The global race to build scalable autonomous driving technology just intensified.
London-based AI startup Wayve has raised €1 billion ($1.2B) in a Series D round, pushing its valuation to €7.2 billion ($8.6B) and positioning the company as one of Europe’s most valuable AI scaleups focused on mobility.
The round was led by Eclipse Ventures, Balderton Capital, and SoftBank Vision Fund 2, with participation from major institutional investors including Ontario Teachers’ Pension Plan, Baillie Gifford, British Business Bank, Icehouse Ventures, and Schroders Capital.
Strategic investors Microsoft, NVIDIA, and Uber also joined the round, alongside automotive partners Mercedes-Benz, Nissan, and Stellantis.
The funding signals growing confidence that end-to-end AI could finally unlock scalable autonomous driving — something the industry has pursued for over a decade.
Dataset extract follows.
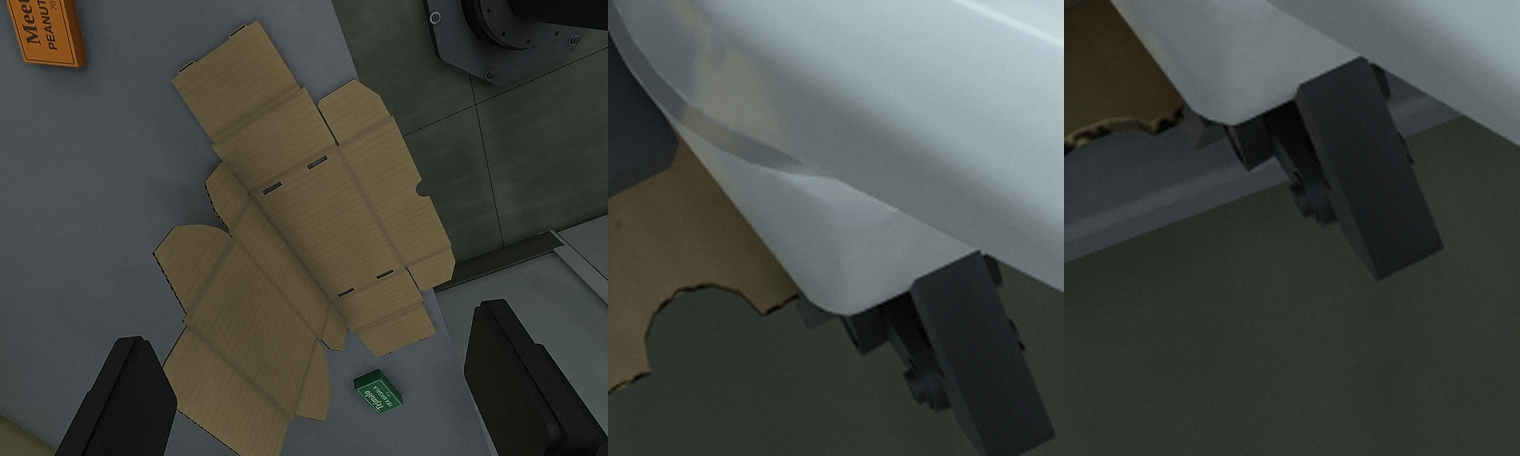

From Research Lab to Global Autonomy Platform
Founded in 2017, Wayve focuses on embodied AI, training neural networks to drive vehicles using real-world sensor data rather than relying heavily on pre-built maps or rule-based systems.
According to co-founder and CEO Alex Kendall, the company is building a platform designed to scale across the entire global vehicle ecosystem.
“Autonomy will not scale through city-by-city robotaxi deployments alone,” Kendall said. “It will scale through a trusted platform that automakers and fleets can deploy globally and improve continuously.”
Instead of building its own vehicles or fleets, Wayve licenses its AI Driver platform to automakers, allowing manufacturers to integrate autonomous capabilities into existing models.
The company’s software supports multiple autonomy levels — from L2+ hands-off driver assistance to L3 and L4 “eyes-off” automation.
Uber Robotaxis and Consumer Cars by 2027
Wayve’s commercial rollout is already taking shape.
The company plans to launch robotaxi trials on the Uber platform in London starting in 2026, with expansion to more than 10 global markets over time.
Under the partnership:
- Wayve provides the AI Driver autonomy software
- Automakers provide production vehicles
- Uber owns and operates the robotaxi fleets
This model avoids the capital intensity that has plagued many autonomous vehicle startups attempting to build vertically integrated fleets.
By 2027, consumers may also be able to buy vehicles equipped with Wayve’s AI Driver, beginning with advanced L2+ driver assistance capabilities.
A Different Approach to Autonomous Driving
Unlike many competitors, Wayve’s system does not depend on high-definition maps or location-specific engineering.
Instead, its AI models are trained on massive datasets from real-world driving environments across more than 70 countries.
This allows the system to generalize to new environments — a concept known as “zero-shot driving.”
Over the past year, Wayve says it successfully demonstrated autonomous driving in over 500 cities across Europe, North America, and Japan without city-specific fine-tuning.
If this approach proves scalable, it could dramatically reduce the cost and complexity of deploying autonomy globally.
The Largest AI Mobility Bet in Europe
The scale of Wayve’s new round also highlights how heavily investors are betting on AI for physical systems, often called embodied AI.
Compared with other recent European AI startups:
- Overmind raised €2.3M
- Toyo raised €3.6M
- happyhotel raised €6.5M
- Equixly raised €10M
Combined, those rounds total roughly €22.4 million — just a fraction of Wayve’s €1 billion funding.
The disparity illustrates a broader shift: while generative AI software startups dominate headlines, autonomous mobility remains one of the few sectors capable of absorbing billion-euro capital rounds.
Europe’s AI Champion for Mobility
The investment also reinforces the UK’s ambition to lead Europe’s AI scale-up ecosystem.
With partnerships spanning cloud providers, automotive giants, and global ride-hailing platforms, Wayve is positioning itself as the autonomy layer for the global vehicle industry.
If the company can successfully move from research breakthroughs to reliable real-world deployment, it could become one of the defining AI infrastructure companies of the mobility era.